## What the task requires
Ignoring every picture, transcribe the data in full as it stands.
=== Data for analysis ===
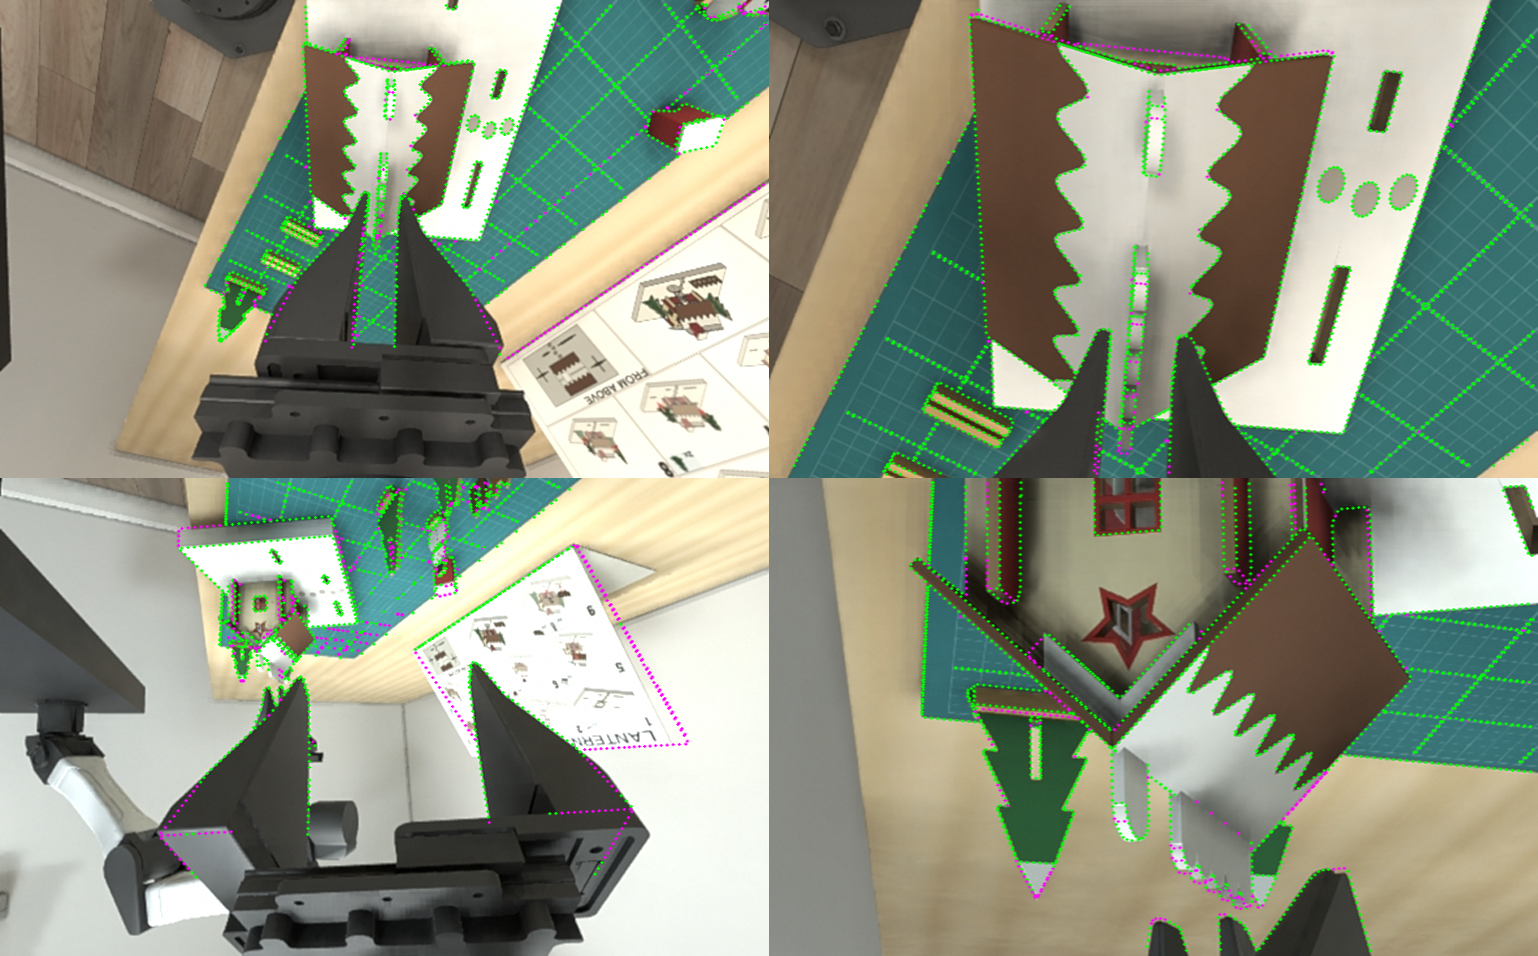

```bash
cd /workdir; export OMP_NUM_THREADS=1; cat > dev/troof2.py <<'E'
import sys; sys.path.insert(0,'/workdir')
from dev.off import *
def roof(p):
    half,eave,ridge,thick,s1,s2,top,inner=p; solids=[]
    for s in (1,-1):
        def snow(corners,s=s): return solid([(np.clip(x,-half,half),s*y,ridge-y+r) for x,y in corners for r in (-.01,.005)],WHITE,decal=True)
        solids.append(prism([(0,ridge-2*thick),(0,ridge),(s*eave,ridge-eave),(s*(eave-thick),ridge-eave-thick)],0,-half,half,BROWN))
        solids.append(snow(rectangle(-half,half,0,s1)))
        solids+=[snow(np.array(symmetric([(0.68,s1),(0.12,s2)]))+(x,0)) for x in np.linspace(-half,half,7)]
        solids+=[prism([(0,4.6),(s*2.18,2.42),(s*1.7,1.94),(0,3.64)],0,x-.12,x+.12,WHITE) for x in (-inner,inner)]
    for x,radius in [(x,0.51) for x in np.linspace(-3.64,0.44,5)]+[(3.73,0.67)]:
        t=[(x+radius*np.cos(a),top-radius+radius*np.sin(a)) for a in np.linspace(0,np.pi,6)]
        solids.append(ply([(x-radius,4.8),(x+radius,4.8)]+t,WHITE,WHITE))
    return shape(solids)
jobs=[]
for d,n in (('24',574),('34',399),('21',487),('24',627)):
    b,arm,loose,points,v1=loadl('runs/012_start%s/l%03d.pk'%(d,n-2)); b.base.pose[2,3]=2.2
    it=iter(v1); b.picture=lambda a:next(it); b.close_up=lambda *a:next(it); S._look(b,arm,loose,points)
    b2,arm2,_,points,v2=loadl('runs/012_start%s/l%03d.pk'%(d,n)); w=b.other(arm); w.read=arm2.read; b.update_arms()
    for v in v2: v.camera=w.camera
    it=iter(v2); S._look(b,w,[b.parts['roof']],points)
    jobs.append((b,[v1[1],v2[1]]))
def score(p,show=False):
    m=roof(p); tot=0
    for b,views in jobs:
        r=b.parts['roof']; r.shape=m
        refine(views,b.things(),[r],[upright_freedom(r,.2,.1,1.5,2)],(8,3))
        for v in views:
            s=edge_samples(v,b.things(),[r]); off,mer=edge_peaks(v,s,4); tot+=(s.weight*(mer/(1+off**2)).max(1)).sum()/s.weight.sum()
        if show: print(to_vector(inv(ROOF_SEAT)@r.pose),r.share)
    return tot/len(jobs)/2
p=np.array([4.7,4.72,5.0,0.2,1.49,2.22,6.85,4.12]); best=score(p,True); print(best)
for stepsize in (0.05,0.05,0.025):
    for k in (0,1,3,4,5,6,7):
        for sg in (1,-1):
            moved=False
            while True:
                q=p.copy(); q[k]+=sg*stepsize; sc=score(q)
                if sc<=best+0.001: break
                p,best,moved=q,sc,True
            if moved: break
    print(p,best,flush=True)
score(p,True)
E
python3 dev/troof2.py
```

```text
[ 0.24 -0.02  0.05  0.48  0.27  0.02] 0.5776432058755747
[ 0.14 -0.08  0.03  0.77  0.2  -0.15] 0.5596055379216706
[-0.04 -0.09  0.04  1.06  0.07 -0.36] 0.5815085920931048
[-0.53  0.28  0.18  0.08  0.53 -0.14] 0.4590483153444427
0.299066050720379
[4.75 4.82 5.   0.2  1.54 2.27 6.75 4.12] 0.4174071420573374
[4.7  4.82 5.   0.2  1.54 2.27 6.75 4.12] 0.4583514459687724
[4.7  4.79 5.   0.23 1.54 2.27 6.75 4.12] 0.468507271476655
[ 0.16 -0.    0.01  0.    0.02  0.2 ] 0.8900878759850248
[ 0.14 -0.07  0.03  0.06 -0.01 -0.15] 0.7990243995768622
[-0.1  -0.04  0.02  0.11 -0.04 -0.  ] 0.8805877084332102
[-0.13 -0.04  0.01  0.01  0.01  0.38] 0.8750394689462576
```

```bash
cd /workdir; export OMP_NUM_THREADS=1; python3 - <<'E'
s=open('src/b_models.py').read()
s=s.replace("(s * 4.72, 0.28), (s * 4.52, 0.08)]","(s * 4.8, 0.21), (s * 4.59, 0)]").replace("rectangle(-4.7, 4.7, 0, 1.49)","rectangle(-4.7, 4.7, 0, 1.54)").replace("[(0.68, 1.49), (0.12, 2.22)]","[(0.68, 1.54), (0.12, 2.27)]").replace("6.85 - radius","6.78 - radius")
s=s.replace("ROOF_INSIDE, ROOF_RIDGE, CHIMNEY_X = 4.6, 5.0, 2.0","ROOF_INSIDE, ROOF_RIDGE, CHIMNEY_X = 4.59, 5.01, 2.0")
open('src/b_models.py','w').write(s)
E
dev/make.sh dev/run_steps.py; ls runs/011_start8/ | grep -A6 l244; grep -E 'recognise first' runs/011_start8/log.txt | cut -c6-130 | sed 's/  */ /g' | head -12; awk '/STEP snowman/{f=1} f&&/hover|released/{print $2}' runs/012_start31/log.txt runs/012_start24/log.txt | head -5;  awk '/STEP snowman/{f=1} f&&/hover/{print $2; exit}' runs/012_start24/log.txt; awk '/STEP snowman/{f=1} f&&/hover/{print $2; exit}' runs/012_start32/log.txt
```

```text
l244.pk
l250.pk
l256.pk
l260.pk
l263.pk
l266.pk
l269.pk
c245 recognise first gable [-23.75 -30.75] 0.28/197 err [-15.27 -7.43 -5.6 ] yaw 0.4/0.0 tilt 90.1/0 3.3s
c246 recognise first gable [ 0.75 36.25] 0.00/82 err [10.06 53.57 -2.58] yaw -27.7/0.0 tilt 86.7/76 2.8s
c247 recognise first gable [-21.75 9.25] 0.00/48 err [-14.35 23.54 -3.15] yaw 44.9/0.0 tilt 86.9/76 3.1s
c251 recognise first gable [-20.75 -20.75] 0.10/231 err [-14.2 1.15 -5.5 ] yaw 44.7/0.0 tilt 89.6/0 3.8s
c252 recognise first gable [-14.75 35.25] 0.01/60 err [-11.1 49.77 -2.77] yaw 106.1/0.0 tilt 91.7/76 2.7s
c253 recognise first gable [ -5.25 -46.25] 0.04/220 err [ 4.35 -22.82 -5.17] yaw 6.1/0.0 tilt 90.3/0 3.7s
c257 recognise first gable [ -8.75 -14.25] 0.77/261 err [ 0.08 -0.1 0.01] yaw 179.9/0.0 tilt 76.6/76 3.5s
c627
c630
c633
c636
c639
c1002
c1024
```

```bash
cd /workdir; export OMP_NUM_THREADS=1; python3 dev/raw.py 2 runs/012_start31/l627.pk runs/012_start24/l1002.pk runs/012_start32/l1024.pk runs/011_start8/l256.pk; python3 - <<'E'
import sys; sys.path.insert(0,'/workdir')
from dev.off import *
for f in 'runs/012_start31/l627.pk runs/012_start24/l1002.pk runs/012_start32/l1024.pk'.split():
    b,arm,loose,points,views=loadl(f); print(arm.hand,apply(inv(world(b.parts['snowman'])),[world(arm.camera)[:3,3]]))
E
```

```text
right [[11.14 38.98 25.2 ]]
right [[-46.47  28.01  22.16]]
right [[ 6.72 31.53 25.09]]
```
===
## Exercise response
```bash
cd /workdir; export OMP_NUM_THREADS=1; cat > dev/troof2.py <<'E'
import sys; sys.path.insert(0,'/workdir')
from dev.off import *
def roof(p):
    half,eave,ridge,thick,s1,s2,top,inner=p; solids=[]
    for s in (1,-1):
        def snow(corners,s=s): return solid([(np.clip(x,-half,half),s*y,ridge-y+r) for x,y in corners for r in (-.01,.005)],WHITE,decal=True)
        solids.append(prism([(0,ridge-2*thick),(0,ridge),(s*eave,ridge-eave),(s*(eave-thick),ridge-eave-thick)],0,-half,half,BROWN))
        solids.append(snow(rectangle(-half,half,0,s1)))
        solids+=[snow(np.array(symmetric([(0.68,s1),(0.12,s2)]))+(x,0)) for x in np.linspace(-half,half,7)]
        solids+=[prism([(0,4.6),(s*2.18,2.42),(s*1.7,1.94),(0,3.64)],0,x-.12,x+.12,WHITE) for x in (-inner,inner)]
    for x,radius in [(x,0.51) for x in np.linspace(-3.64,0.44,5)]+[(3.73,0.67)]:
        t=[(x+radius*np.cos(a),top-radius+radius*np.sin(a)) for a in np.linspace(0,np.pi,6)]
        solids.append(ply([(x-radius,4.8),(x+radius,4.8)]+t,WHITE,WHITE))
    return shape(solids)
jobs=[]
for d,n in (('24',574),('34',399),('21',487),('24',627)):
    b,arm,loose,points,v1=loadl('runs/012_start%s/l%03d.pk'%(d,n-2)); b.base.pose[2,3]=2.2
    it=iter(v1); b.picture=lambda a:next(it); b.close_up=lambda *a:next(it); S._look(b,arm,loose,points)
    b2,arm2,_,points,v2=loadl('runs/012_start%s/l%03d.pk'%(d,n)); w=b.other(arm); w.read=arm2.read; b.update_arms()
    for v in v2: v.camera=w.camera
    it=iter(v2); S._look(b,w,[b.parts['roof']],points)
    jobs.append((b,[v1[1],v2[1]]))
def score(p,show=False):
    m=roof(p); tot=0
    for b,views in jobs:
        r=b.parts['roof']; r.shape=m
        refine(views,b.things(),[r],[upright_freedom(r,.2,.1,1.5,2)],(8,3))
        for v in views:
            s=edge_samples(v,b.things(),[r]); off,mer=edge_peaks(v,s,4); tot+=(s.weight*(mer/(1+off**2)).max(1)).sum()/s.weight.sum()
        if show: print(to_vector(inv(ROOF_SEAT)@r.pose),r.share)
    return tot/len(jobs)/2
p=np.array([4.7,4.72,5.0,0.2,1.49,2.22,6.85,4.12]); best=score(p,True); print(best)
for stepsize in (0.05,0.05,0.025):
    for k in (0,1,3,4,5,6,7):
        for sg in (1,-1):
            moved=False
            while True:
                q=p.copy(); q[k]+=sg*stepsize; sc=score(q)
                if sc<=best+0.001: break
                p,best,moved=q,sc,True
            if moved: break
    print(p,best,flush=True)
score(p,True)
E
python3 dev/troof2.py
```

```text
[ 0.24 -0.02  0.05  0.48  0.27  0.02] 0.5776432058755747
[ 0.14 -0.08  0.03  0.77  0.2  -0.15] 0.5596055379216706
[-0.04 -0.09  0.04  1.06  0.07 -0.36] 0.5815085920931048
[-0.53  0.28  0.18  0.08  0.53 -0.14] 0.4590483153444427
0.299066050720379
[4.75 4.82 5.   0.2  1.54 2.27 6.75 4.12] 0.4174071420573374
[4.7  4.82 5.   0.2  1.54 2.27 6.75 4.12] 0.4583514459687724
[4.7  4.79 5.   0.23 1.54 2.27 6.75 4.12] 0.468507271476655
[ 0.16 -0.    0.01  0.    0.02  0.2 ] 0.8900878759850248
[ 0.14 -0.07  0.03  0.06 -0.01 -0.15] 0.7990243995768622
[-0.1  -0.04  0.02  0.11 -0.04 -0.  ] 0.8805877084332102
[-0.13 -0.04  0.01  0.01  0.01  0.38] 0.8750394689462576
```

```bash
cd /workdir; export OMP_NUM_THREADS=1; python3 - <<'E'
s=open('src/b_models.py').read()
s=s.replace("(s * 4.72, 0.28), (s * 4.52, 0.08)]","(s * 4.8, 0.21), (s * 4.59, 0)]").replace("rectangle(-4.7, 4.7, 0, 1.49)","rectangle(-4.7, 4.7, 0, 1.54)").replace("[(0.68, 1.49), (0.12, 2.22)]","[(0.68, 1.54), (0.12, 2.27)]").replace("6.85 - radius","6.78 - radius")
s=s.replace("ROOF_INSIDE, ROOF_RIDGE, CHIMNEY_X = 4.6, 5.0, 2.0","ROOF_INSIDE, ROOF_RIDGE, CHIMNEY_X = 4.59, 5.01, 2.0")
open('src/b_models.py','w').write(s)
E
dev/make.sh dev/run_steps.py; ls runs/011_start8/ | grep -A6 l244; grep -E 'recognise first' runs/011_start8/log.txt | cut -c6-130 | sed 's/  */ /g' | head -12; awk '/STEP snowman/{f=1} f&&/hover|released/{print $2}' runs/012_start31/log.txt runs/012_start24/log.txt | head -5;  awk '/STEP snowman/{f=1} f&&/hover/{print $2; exit}' runs/012_start24/log.txt; awk '/STEP snowman/{f=1} f&&/hover/{print $2; exit}' runs/012_start32/log.txt
```

```text
l244.pk
l250.pk
l256.pk
l260.pk
l263.pk
l266.pk
l269.pk
c245 recognise first gable [-23.75 -30.75] 0.28/197 err [-15.27 -7.43 -5.6 ] yaw 0.4/0.0 tilt 90.1/0 3.3s
c246 recognise first gable [ 0.75 36.25] 0.00/82 err [10.06 53.57 -2.58] yaw -27.7/0.0 tilt 86.7/76 2.8s
c247 recognise first gable [-21.75 9.25] 0.00/48 err [-14.35 23.54 -3.15] yaw 44.9/0.0 tilt 86.9/76 3.1s
c251 recognise first gable [-20.75 -20.75] 0.10/231 err [-14.2 1.15 -5.5 ] yaw 44.7/0.0 tilt 89.6/0 3.8s
c252 recognise first gable [-14.75 35.25] 0.01/60 err [-11.1 49.77 -2.77] yaw 106.1/0.0 tilt 91.7/76 2.7s
c253 recognise first gable [ -5.25 -46.25] 0.04/220 err [ 4.35 -22.82 -5.17] yaw 6.1/0.0 tilt 90.3/0 3.7s
c257 recognise first gable [ -8.75 -14.25] 0.77/261 err [ 0.08 -0.1 0.01] yaw 179.9/0.0 tilt 76.6/76 3.5s
c627
c630
c633
c636
c639
c1002
c1024
```

```bash
cd /workdir; export OMP_NUM_THREADS=1; python3 dev/raw.py 2 runs/012_start31/l627.pk runs/012_start24/l1002.pk runs/012_start32/l1024.pk runs/011_start8/l256.pk; python3 - <<'E'
import sys; sys.path.insert(0,'/workdir')
from dev.off import *
for f in 'runs/012_start31/l627.pk runs/012_start24/l1002.pk runs/012_start32/l1024.pk'.split():
    b,arm,loose,points,views=loadl(f); print(arm.hand,apply(inv(world(b.parts['snowman'])),[world(arm.camera)[:3,3]]))
E
```

```text
right [[11.14 38.98 25.2 ]]
right [[-46.47  28.01  22.16]]
right [[ 6.72 31.53 25.09]]
```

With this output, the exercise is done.